Go gives the programmer introspection into every aspect of the language, and of a running program. But to one thing the programmer does not have access, and it is the goroutine identifier. Because the day the programmers know the goroutine identifier, they create goroutine-local storage through shared access and mutexes, and shall surely die.

However, there are use cases beyond concurrent handling of HTTP requests, in which sharing memory by communicating through channels or passing the context around is not going to work. One such case is Infergo. Infergo transforms Go source code to enable reverse-mode automatic differentiation. Function signatures stay unchanged, but function bodies are modified to write to a so-called tape a trace of every floating point operation. A single tape must be accessible by all functions. If derivatives are computed concurrently in multiple goroutines, every goroutine must have its own tape.

The functions must know how to get to the tape. And getting to the tape must be very efficient: every floating point operation involves an access to the tape!

It is not that no one thought about goroutine identifiers before. There are Go programmers who need the identifiers, some of them admit the need, and a few find workarounds to actually obtain the identifiers. I searched for the workarounds, I found several worthy attempts, and then I had a revelation, and then I discovered someone who had the same revelation before me. And that gave Infergo efficient goroutine-local storage for concurrent automatic differentiation and inference. Here is how it went.

Worthy Attempts

From the makers of Go

Brad Fitzpatrick is a member of the Go programming language team at Google. Brad wrote a function which obtains the goroutine identifier. The function creates a stack trace and parses the identifier out of string representation of the trace. Brad needed this for debugging, “to track that functions run on the goroutine that they’re supposed to”. The function uses public API calls and an undocumented but stable format of the serialized stack trace.
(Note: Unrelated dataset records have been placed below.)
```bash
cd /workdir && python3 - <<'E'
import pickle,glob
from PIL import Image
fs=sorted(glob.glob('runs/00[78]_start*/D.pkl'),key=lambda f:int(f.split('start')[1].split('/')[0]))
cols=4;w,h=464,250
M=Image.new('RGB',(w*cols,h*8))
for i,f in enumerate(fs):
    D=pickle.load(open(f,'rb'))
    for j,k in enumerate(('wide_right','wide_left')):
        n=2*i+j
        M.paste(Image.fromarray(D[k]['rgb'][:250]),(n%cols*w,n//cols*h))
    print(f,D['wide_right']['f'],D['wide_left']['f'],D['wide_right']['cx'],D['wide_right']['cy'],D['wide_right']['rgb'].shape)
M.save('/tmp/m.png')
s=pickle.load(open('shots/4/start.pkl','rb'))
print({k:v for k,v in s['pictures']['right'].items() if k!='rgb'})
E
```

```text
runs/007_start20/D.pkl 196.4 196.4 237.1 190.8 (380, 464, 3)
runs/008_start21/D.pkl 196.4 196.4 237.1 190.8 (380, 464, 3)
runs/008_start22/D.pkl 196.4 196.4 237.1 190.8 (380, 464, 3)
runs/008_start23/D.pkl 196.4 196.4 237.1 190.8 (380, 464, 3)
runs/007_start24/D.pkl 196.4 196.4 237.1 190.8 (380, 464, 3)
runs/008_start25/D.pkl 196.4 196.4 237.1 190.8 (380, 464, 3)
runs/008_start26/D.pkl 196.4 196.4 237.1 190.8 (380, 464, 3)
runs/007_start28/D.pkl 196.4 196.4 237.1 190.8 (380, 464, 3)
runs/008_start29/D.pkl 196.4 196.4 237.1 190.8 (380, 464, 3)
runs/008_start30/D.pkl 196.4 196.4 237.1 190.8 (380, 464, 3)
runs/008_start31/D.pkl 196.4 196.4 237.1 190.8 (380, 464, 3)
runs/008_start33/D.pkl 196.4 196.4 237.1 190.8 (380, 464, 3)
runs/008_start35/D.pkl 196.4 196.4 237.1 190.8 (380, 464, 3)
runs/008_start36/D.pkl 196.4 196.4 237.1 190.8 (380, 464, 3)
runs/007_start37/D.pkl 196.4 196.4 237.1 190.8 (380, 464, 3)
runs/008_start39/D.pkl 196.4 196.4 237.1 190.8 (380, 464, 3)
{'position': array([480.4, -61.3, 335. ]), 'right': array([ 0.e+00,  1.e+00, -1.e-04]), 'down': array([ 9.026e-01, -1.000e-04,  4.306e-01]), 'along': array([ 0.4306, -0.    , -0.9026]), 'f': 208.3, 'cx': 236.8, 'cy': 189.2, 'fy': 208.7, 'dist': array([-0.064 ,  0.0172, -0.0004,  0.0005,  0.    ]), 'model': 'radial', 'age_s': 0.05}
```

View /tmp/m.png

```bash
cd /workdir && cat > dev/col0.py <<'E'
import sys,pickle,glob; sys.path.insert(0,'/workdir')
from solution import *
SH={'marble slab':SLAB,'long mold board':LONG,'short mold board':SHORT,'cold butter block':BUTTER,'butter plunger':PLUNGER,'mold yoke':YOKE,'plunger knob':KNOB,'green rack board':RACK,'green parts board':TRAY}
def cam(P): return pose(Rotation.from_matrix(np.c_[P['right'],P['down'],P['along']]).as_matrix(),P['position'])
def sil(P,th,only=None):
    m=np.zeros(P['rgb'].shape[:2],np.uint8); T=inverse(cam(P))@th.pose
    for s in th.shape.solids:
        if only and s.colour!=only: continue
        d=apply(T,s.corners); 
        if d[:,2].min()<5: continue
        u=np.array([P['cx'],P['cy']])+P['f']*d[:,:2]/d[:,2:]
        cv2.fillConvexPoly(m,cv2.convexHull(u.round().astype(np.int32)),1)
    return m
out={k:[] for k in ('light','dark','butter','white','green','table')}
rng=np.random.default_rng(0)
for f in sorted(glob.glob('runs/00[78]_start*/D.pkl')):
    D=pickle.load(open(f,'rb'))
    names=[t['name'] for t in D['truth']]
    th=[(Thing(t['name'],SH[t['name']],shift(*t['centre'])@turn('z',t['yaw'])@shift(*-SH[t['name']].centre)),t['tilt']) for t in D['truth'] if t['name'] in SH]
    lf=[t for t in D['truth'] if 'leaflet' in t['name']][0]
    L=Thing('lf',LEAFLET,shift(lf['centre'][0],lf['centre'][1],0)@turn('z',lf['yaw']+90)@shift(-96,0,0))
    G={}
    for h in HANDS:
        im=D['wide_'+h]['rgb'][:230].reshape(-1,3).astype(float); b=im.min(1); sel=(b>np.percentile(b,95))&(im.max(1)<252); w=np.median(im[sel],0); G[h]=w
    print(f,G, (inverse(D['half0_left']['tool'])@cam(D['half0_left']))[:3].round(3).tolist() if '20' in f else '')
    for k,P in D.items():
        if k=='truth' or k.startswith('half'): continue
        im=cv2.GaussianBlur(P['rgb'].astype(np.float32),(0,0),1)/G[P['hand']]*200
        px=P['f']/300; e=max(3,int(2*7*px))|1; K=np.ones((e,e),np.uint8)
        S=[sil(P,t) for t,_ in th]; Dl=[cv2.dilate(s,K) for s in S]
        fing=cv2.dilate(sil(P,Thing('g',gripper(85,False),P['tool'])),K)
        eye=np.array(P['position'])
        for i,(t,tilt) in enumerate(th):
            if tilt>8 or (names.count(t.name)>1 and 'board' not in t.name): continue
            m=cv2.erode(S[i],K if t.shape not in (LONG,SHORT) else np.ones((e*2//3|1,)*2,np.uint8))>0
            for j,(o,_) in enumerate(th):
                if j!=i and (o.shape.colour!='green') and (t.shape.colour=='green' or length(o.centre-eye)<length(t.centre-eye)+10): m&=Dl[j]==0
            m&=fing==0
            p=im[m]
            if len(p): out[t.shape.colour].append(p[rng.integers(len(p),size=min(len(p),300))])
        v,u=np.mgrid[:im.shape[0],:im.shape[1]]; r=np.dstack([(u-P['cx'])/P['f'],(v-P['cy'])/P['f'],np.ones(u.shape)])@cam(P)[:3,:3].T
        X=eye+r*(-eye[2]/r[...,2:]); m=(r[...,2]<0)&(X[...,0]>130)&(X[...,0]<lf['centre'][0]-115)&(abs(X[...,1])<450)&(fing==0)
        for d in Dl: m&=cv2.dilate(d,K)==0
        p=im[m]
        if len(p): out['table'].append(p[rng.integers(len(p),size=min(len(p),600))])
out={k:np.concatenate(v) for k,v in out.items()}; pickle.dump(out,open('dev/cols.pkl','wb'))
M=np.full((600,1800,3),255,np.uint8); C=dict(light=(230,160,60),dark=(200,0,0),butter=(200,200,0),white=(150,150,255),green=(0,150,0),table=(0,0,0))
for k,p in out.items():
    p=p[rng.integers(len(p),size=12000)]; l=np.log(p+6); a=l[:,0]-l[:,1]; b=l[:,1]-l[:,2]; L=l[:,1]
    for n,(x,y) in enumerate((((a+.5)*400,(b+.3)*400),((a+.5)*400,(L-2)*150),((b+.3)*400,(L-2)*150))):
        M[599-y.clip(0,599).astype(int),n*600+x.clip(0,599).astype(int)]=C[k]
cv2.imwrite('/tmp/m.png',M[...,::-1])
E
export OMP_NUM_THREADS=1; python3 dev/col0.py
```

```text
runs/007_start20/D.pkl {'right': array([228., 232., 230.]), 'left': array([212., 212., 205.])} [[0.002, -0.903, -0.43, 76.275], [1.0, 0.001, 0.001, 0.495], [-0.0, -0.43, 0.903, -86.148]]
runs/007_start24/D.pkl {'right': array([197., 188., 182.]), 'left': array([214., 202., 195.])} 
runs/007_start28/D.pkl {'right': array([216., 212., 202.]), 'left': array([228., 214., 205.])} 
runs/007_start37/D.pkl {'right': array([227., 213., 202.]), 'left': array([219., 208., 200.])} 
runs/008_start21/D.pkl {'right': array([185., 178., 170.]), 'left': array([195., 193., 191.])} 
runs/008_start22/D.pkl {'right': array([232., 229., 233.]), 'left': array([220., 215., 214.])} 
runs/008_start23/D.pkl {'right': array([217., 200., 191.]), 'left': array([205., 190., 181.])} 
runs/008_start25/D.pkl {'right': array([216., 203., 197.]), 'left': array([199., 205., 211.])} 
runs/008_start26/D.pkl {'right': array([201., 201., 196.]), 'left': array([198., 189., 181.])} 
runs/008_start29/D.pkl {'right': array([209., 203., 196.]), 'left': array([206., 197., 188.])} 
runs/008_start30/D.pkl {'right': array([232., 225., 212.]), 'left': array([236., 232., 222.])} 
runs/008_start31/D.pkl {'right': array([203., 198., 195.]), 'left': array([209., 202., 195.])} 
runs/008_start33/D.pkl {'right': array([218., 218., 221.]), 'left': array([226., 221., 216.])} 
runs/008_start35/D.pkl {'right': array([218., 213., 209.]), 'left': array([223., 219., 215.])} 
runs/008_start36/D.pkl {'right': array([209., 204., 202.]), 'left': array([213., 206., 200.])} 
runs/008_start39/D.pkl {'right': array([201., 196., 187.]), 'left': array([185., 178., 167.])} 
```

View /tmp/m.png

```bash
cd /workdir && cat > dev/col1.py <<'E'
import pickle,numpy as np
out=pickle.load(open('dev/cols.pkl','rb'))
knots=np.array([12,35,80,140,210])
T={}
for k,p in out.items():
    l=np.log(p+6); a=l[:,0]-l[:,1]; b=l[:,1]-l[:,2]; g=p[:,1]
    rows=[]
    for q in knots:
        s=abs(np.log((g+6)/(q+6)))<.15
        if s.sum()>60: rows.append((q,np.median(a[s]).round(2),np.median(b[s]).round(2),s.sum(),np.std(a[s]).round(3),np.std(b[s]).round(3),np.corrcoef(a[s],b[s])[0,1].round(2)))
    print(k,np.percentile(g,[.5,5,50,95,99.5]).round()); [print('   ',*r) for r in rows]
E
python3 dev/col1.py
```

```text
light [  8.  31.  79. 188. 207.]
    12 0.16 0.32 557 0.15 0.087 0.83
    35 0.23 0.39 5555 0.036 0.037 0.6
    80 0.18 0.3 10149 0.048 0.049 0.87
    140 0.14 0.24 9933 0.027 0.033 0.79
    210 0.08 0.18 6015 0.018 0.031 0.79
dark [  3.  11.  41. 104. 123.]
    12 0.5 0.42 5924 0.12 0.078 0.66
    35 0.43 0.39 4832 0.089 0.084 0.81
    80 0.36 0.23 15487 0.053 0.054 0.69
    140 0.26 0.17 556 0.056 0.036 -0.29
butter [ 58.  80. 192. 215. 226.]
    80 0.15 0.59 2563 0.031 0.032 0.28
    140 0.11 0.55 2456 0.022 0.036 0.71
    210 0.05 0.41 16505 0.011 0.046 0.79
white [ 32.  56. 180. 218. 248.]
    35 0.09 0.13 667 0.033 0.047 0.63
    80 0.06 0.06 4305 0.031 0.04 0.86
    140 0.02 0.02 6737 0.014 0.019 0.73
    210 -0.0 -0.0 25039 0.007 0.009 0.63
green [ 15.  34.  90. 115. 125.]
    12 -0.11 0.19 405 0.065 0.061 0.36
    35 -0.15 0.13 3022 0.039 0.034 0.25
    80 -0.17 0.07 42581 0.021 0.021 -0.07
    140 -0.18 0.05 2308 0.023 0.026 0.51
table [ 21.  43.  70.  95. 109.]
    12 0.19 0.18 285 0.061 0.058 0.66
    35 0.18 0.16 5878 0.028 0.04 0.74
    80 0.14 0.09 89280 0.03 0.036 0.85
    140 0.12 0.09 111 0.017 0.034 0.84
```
Somewhat cumbersome but working. Unfortunately, too inefficient for Infergo use case. Collecting, serializing, and parsing the stack trace on every operation makes automatic differentiation 2,000 (two thousand) times slower!

From the users of Go

JT Olio wrote a goroutine-local storage library. The library “defines 16 special functions and embed base-16 tags into the stack using the call order of those 16 functions.” Then, this embedding is used to produce an unique goroutine identifier and establish goroutine-local storage. The idea blew me away! However, the library requires that Go routines are created through a library call. I could modify Infergo’s own inference algorithms, however I would not be able to pass functions and gradients to third-party code. Infergo integrates with Gonum optimization nicely, and by enabling goroutine-local tapes I strived to improve this integration, rather than sacrifice it.

Revelation

I was almost ready to give up, that is, to write code that adds an extra ‘context’ parameter to every differentiated function. But then it came down onto me that maybe Go does not want to prevent me from using the goroutine identifier. Maybe it is there, and I just do not see it.

Indeed, Go has an assembly language. The language is documented, Go functions can be implemented in Go assembly. If I wanted a system feature not available through a library, I would write an assembly function bringing that feature to me.

The same goes for Go.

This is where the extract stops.